In the 1940s Towendolly taught this technique to Ted Fay, who is credited for refining and popularizing it. While Towendolly was famous among his fellow Native Americans, Ted Fay achieved international fame, and during the 60s and 70s the technique became known as the Ted Fay method.

=== Original fly patterns ===
Towendolly created the Black Bomber fly pattern in the 1920s, and would later go on to develop other well-known fly patterns like the Black and Brown Spent Wing, the Peacock, and the Burlap flies. All of his flies were tied on a #8 Mustad 3948A hook and had an underbody composed of 10 turns of 0.25 thousand-inch lead wire. This gave the flies enough weight to sink fast in absence of today's more commonly used tungsten, which came to be isolated much later. While his flies are nymphs—flies designed to imitate young insect that dwell underwater—they employed hackle traditionally used in dry flies.

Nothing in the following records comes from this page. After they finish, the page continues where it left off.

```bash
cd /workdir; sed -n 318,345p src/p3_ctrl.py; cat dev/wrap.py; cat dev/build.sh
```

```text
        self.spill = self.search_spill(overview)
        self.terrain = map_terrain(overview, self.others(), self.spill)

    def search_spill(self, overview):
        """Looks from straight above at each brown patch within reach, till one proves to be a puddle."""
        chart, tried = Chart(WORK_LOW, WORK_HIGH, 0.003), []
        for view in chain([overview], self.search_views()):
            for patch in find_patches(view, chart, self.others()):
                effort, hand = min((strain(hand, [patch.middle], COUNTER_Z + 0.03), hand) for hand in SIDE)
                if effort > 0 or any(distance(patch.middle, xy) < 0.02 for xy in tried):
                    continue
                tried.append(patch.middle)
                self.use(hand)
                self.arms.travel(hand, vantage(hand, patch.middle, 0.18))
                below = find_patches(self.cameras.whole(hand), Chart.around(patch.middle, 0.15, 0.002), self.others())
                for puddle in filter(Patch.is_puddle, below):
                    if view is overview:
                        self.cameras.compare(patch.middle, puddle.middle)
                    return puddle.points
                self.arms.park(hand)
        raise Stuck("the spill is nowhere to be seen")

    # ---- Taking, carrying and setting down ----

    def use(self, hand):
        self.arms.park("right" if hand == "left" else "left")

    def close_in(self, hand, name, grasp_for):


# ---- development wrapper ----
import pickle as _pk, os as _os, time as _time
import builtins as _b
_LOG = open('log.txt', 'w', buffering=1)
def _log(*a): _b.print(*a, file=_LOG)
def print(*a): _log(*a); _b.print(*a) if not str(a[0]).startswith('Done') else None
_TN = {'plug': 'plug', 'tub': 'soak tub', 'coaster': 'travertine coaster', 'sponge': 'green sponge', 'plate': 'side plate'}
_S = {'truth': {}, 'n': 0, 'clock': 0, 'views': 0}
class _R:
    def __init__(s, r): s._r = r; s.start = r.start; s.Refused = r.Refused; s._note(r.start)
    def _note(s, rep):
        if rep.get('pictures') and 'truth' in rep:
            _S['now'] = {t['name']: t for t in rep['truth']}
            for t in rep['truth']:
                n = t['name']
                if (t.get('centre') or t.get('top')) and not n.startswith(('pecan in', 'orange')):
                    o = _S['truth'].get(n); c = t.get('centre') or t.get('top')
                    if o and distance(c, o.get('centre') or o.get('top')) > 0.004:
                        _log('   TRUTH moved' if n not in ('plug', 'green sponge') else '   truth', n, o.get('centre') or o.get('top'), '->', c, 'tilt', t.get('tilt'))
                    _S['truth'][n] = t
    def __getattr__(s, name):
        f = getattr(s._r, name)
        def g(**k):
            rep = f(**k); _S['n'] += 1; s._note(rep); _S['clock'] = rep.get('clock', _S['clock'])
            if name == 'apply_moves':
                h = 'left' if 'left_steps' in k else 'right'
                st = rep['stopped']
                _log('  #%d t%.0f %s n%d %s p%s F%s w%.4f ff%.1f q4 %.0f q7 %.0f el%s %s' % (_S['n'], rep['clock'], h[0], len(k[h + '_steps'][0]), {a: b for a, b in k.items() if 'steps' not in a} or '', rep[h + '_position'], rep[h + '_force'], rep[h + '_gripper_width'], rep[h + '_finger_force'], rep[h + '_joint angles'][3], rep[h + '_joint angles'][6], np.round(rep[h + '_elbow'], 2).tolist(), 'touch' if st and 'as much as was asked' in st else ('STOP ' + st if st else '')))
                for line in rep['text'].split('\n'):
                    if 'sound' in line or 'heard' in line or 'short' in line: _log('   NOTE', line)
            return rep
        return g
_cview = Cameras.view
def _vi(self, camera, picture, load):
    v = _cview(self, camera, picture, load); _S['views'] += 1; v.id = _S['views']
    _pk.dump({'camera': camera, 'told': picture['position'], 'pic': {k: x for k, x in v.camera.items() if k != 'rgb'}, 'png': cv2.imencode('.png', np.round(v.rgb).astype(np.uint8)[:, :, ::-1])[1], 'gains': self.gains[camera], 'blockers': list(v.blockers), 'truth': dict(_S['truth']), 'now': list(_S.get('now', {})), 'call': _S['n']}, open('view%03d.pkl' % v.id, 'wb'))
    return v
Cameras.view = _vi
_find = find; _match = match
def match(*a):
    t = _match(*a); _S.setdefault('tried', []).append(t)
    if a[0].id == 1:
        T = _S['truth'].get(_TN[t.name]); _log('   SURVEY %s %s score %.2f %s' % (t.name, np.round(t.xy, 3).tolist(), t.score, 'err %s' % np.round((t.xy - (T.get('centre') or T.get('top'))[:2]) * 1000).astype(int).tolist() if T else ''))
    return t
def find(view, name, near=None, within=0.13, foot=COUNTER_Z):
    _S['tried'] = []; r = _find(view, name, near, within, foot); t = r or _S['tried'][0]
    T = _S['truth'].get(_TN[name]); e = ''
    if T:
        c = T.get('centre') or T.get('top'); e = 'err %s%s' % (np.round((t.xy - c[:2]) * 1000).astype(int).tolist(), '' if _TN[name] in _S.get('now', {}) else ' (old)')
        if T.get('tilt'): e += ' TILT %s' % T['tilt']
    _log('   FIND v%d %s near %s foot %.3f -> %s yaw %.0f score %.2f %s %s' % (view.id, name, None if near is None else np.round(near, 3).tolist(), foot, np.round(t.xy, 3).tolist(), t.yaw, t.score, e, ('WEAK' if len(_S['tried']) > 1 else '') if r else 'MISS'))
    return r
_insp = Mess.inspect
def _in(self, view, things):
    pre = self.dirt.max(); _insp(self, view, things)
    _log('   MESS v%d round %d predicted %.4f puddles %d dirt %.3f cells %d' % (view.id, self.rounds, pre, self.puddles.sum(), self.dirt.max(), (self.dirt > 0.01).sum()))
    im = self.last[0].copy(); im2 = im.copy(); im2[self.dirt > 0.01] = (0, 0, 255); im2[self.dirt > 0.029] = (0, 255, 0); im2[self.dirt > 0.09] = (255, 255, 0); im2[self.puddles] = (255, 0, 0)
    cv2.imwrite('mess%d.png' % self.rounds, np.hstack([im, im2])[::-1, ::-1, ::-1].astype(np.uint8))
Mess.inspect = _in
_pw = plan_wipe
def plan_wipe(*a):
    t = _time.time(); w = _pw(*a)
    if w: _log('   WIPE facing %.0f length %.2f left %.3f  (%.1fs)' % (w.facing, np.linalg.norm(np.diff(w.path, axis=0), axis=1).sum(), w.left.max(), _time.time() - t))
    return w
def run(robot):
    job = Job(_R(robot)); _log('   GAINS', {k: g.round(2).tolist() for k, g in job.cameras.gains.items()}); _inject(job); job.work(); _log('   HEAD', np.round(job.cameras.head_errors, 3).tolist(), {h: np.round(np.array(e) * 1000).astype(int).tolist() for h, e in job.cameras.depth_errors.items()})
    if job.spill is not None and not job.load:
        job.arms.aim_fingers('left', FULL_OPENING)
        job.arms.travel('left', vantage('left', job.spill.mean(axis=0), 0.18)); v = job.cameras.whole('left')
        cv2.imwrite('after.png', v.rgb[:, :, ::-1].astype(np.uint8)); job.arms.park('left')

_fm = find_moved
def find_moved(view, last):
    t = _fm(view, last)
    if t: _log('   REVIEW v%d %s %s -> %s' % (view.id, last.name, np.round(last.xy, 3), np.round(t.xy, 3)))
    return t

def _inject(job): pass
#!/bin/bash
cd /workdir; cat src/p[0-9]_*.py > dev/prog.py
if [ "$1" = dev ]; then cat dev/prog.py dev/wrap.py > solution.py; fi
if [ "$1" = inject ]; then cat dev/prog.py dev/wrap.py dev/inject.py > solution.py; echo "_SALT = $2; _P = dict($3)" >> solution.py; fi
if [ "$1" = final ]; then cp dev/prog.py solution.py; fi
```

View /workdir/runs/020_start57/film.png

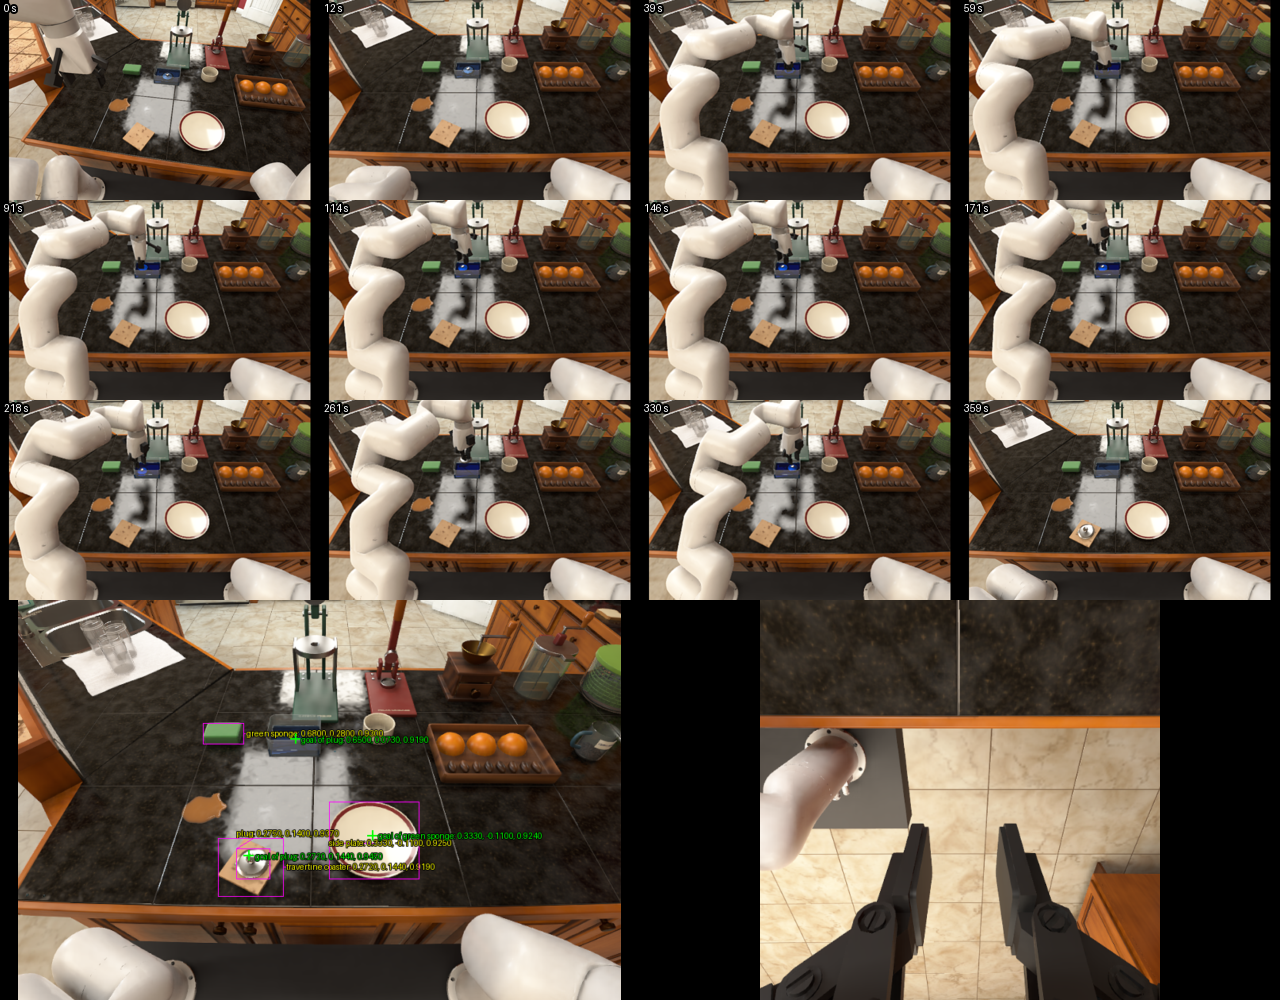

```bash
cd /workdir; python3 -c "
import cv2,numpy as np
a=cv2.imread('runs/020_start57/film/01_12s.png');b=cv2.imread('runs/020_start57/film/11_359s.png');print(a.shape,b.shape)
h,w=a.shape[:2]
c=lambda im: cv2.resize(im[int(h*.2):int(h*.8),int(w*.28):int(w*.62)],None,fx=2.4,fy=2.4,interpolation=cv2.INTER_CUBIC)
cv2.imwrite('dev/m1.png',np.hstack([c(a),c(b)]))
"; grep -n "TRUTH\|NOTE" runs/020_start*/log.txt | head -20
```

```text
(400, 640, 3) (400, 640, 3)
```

As with his short-line nymphing technique, Towendolly taught Ted Fay how to tie his flies. Fay later tied his own version of Towendolly's flies to which he later added his own creations. Popularized through Fay's fly fishing shop and guiding services, this set of flies gained considerable popularity and came to be known as the "Ted Fay flies," becoming sufficiently renowned to be presented as a gift to George W. Bush. Today both the original and variations of Towendolly's flies are being tied and used around the world.